Isolde rose with a smoothness that drew every wandering gaze back to her. She stepped forward as though gliding, each movement refined in a way that spoke of generations of cultivated grace. When she reached the front and lowered herself into the chair opposite Selenne, the room seemed to shift again—not with tension this time, but with quiet, expectant admiration.
Selenne felt a small, unwelcome twinge beneath her ribs. It wasn’t hostility or distrust—it was something simpler, pettier, almost embarrassing in its honesty. ‘Jealousy?
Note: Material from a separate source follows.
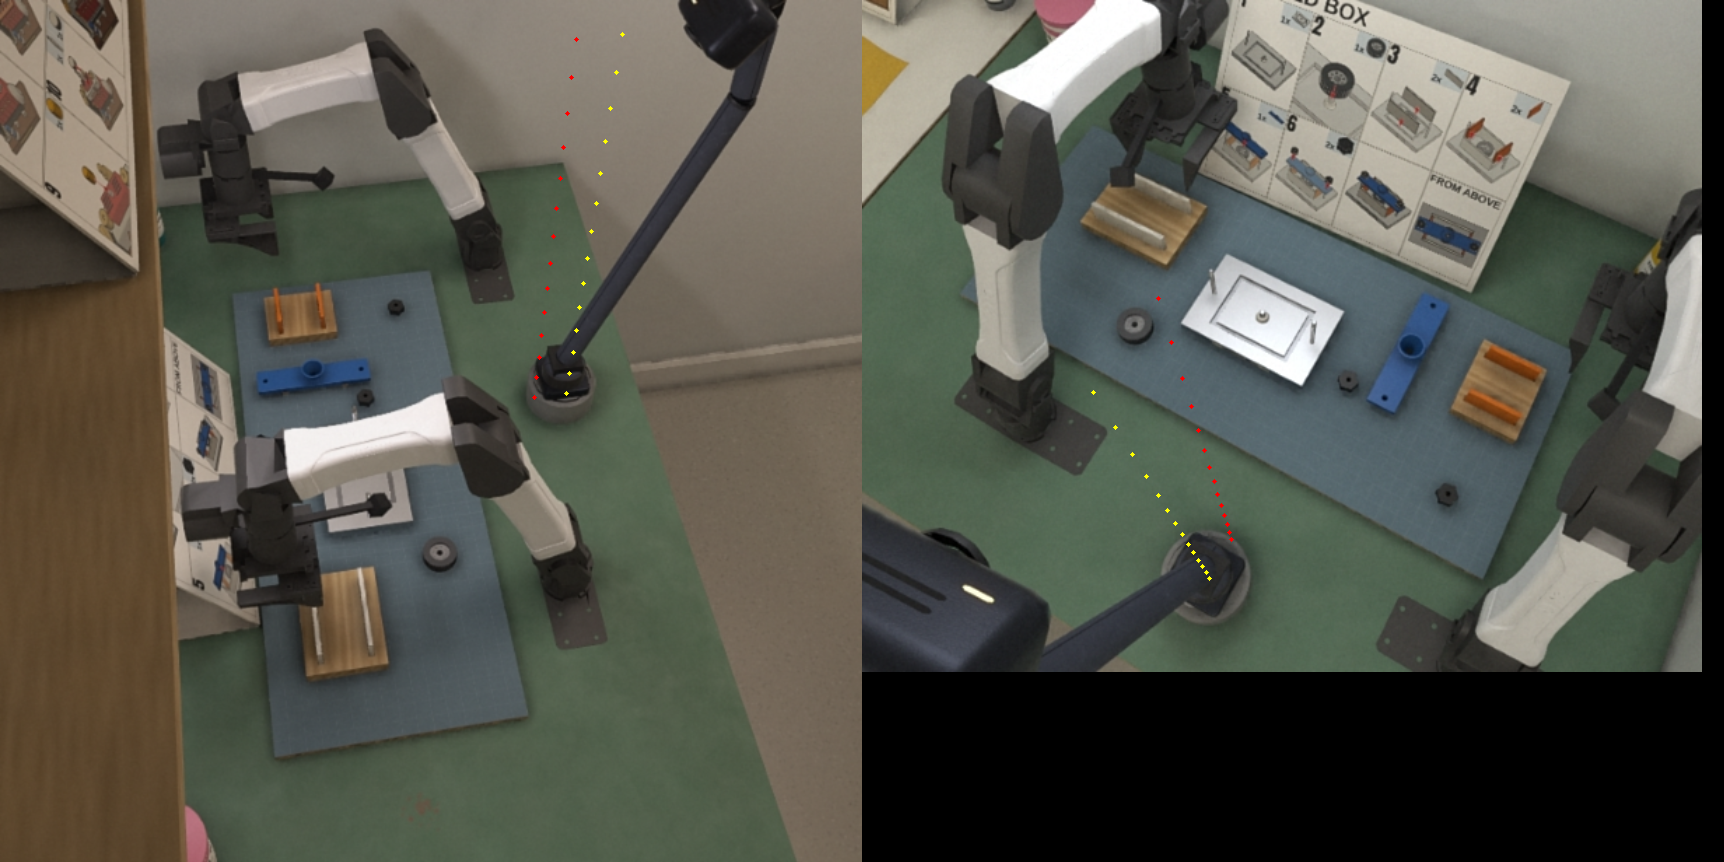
Really?’ The thought made her inwardly scoff at herself. ‘She’s a student. And I’m a Magister. Pull yourself together, Selenne.’ She brushed the feeling aside with a mental flick, annoyed that it had even surfaced.
She straightened her posture and met Isolde’s gaze. “Let us begin,” she said, her tone crisp.
The first question left her lips, and the moment Isolde opened her mouth, the hall seemed to grow steadier. Her voice was soft but confident, each sentence structured with clarity and purpose. She explained the Ley Conduction Principle not by reciting a memorized text, but by breaking it down, simplifying it, and reconstructing it with the precision of someone who understood not only the knowledge but its implications.
Selenne tilted her head slightly. ‘Not bad.’
The next question—deeper, more complex—received an answer just as well-built. Isolde cited historical context, the theoretical foundations, even variations across different magical schools in Lorian and Arcanis practices. Her articulation was smooth, her reasoning meticulous, her delivery composed without being arrogant.
Selenne flipped the page, her expression calm but inwardly noting the contrast. ‘This young woman is not simply well-trained. She studies. She thinks.’ Unlike Lucavion—whose mind worked like a blade swung in the dark—Isolde wielded hers like a scalpel.
She asked another question, this one involving mana-layering limitations in early invocation cycles. Isolde answered almost immediately, offering two different interpretations depending on the examiner’s theoretical preference. Selenne actually felt the corner of her mouth lift—not a smile, but an impressed twitch she rarely gave students.
‘Truly not bad.’
Selenne nodded once, controlled and neutral. “Very well. Continue.”
Isolde did. And with every answer—precise, nuanced, effortless—Selenne understood why a girl like her could unsettle an entire generation of nobles. The pedigree, the intellect, the beauty, the posture—she carried all of it as naturally as breathing.
Lucavion watched from his seat with a faint smile that wasn’t admiration, nor jealousy, nor disdain. Something far more complicated—like he was observing an opponent rather than a peer.
It only made Selenne more curious.
She shifted her notes again and prepared the final theoretical prompt. This one would distinguish talent from mastery.
“Isolde,” she said, tone even, “explain the limitations of harmonic stabilization when casting through disrupted leyfields—and provide countermeasures.”
The duchess did not hesitate.
And Selenne found herself listening with genuine interest.